Pediatric radiotherapy for thoracic and abdominal targets: Organ motion, reported margin sizes, and delineation variations - A systematic review

Karin M Meijer et al. Radiother Oncol. 2022 Aug.
Free article

Abstract

For radiotherapy of thoracic and abdominal tumors safety margins are applied to address geometrical uncertainties caused by e.g. set-up errors, organ motion and delineation variability. For pediatric patients no standardized margins are defined. Moreover, studies on these geometrical uncertainties are relatively scarce. Therefore, this systematic review presents an overview of organ motion, applied margin sizes and delineation variability in patients <18 years. A search from January 2000 to March 2021 in Medline, Embase, Web of Science, ClinicalTrials.gov and the International Trials Registry Platform resulted in the inclusion of 117 studies reporting on organ motion, margin sizes and/or delineation variability. Studies were heterogeneous concerning age, tumor types, the use of general anesthesia, imaging modalities; image guidance techniques were reported in 39% of the studies. Inter- and intrafractional motion as reported for different organs was largest in cranio-caudal direction and ranged from -9.1 to 10.0 mm and -4.4 to 19.5 mm, respectively. Motion quantification methodologies differed between studies regarding measures of displacement and definitions of motion direction.
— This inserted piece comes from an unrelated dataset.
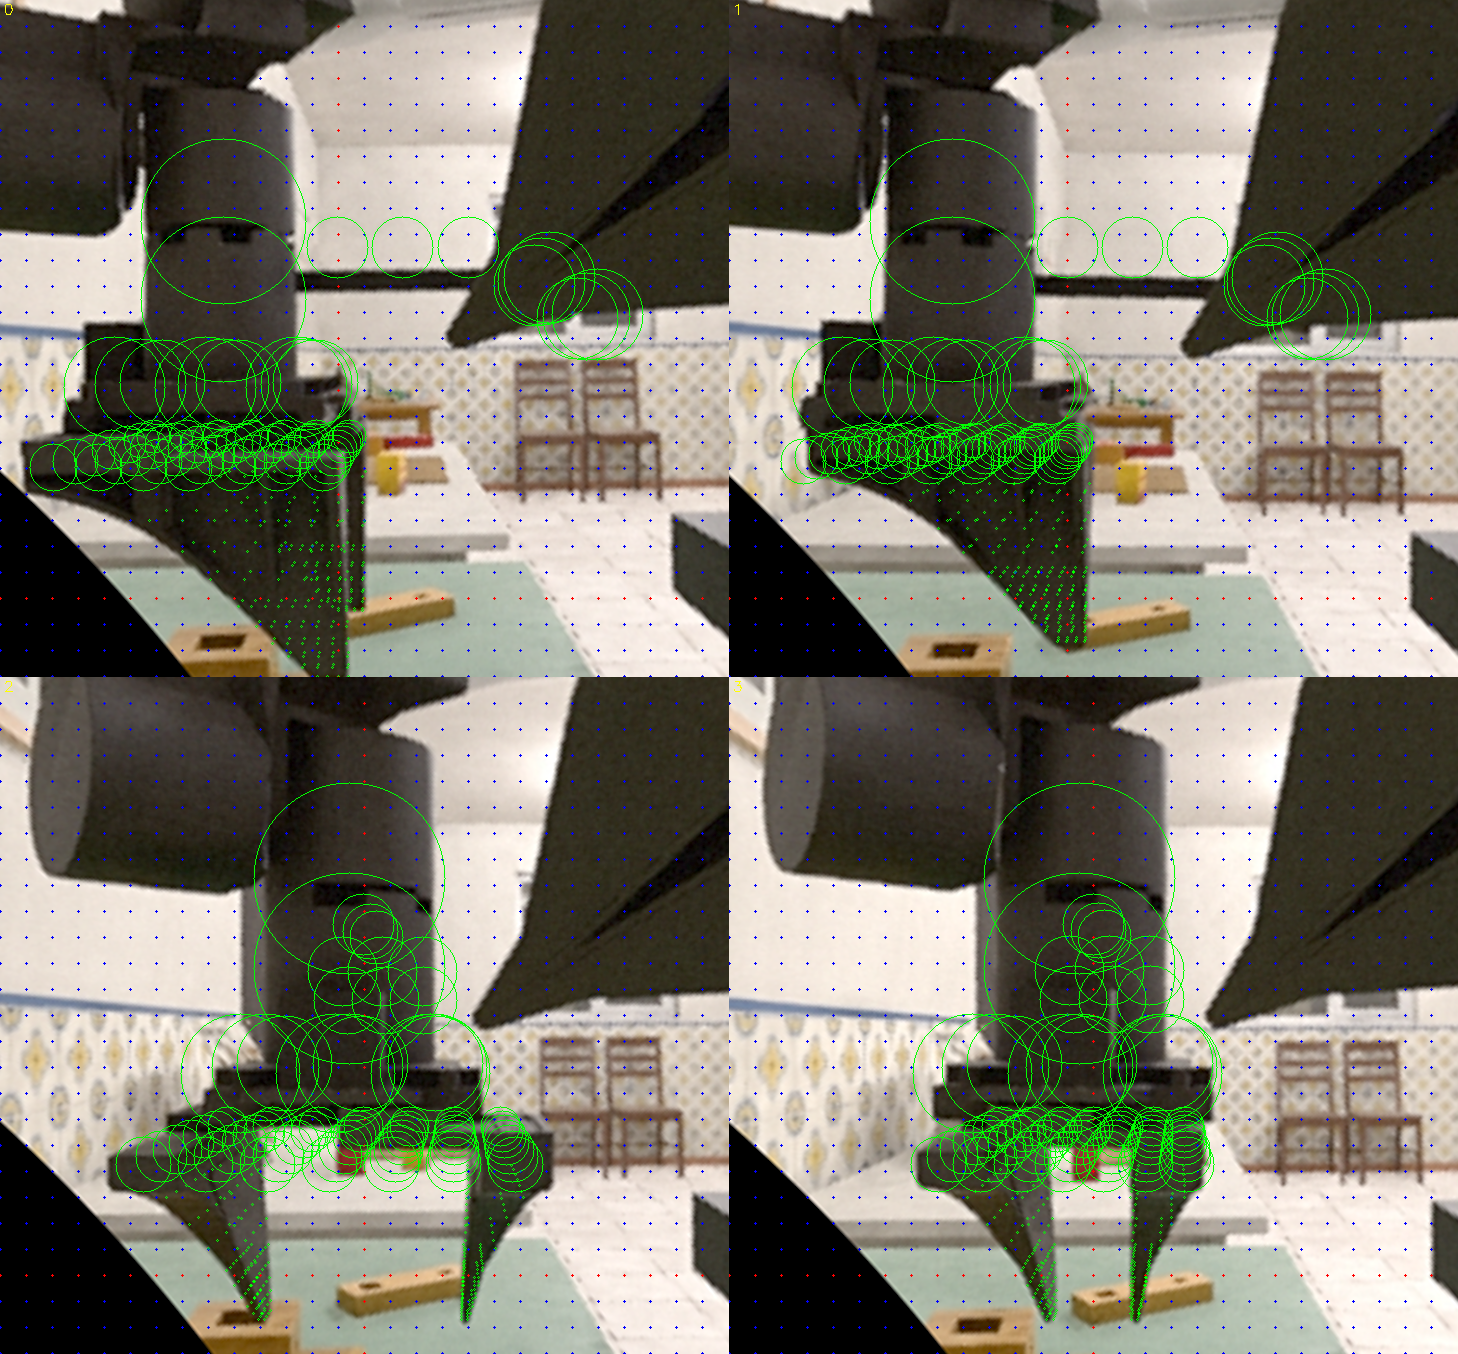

Reported CTV-PTV margins varied from 3 to 20 mm for both thoracic and abdominal targets, and for spinal and pelvic from 3to 15 mm and 3 to 10 mm, respectively. Studies reported wide variation in interobserver variability of target volume delineation, which may affect dose distributions to both target volumes and organs at risk. Results of this review indicate possible reduction of margin sizes for children, however, wide variation in organ motion and delineation variability caused by differences in methodologies and outcomes hamper the use of standardized margins.

Keywords: Delineation variability; Organ motion; Pediatric IGRT; Pediatric thoracic and abdominal cancer; Safety margins.